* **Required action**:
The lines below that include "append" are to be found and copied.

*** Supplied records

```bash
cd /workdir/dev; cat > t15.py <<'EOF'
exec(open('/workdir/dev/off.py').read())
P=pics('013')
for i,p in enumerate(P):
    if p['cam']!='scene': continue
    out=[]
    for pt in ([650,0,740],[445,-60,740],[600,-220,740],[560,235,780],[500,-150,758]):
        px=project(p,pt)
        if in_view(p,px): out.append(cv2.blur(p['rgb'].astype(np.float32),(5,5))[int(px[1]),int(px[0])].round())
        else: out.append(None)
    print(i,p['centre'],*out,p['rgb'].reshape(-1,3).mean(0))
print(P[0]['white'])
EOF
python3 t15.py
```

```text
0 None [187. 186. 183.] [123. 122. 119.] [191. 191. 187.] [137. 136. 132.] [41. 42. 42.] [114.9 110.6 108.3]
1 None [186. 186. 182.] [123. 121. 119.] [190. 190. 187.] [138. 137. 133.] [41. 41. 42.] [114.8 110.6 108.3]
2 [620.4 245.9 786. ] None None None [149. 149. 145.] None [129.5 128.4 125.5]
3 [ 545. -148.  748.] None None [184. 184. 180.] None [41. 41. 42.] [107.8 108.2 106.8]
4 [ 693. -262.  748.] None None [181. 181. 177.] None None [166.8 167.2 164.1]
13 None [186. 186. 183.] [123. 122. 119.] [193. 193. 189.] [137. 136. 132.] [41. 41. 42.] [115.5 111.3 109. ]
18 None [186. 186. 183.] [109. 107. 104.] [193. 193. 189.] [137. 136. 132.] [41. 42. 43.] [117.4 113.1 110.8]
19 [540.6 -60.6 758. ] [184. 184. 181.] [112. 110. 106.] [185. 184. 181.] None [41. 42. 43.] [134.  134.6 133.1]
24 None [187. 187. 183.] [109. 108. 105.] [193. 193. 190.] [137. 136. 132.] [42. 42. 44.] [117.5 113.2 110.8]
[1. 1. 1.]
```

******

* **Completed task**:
        if in_view(p,px): out.append(cv2.blur(p['rgb'].astype(np.float32),(5,5))[int(px[1]),int(px[0])].round())
        else: out.append(None)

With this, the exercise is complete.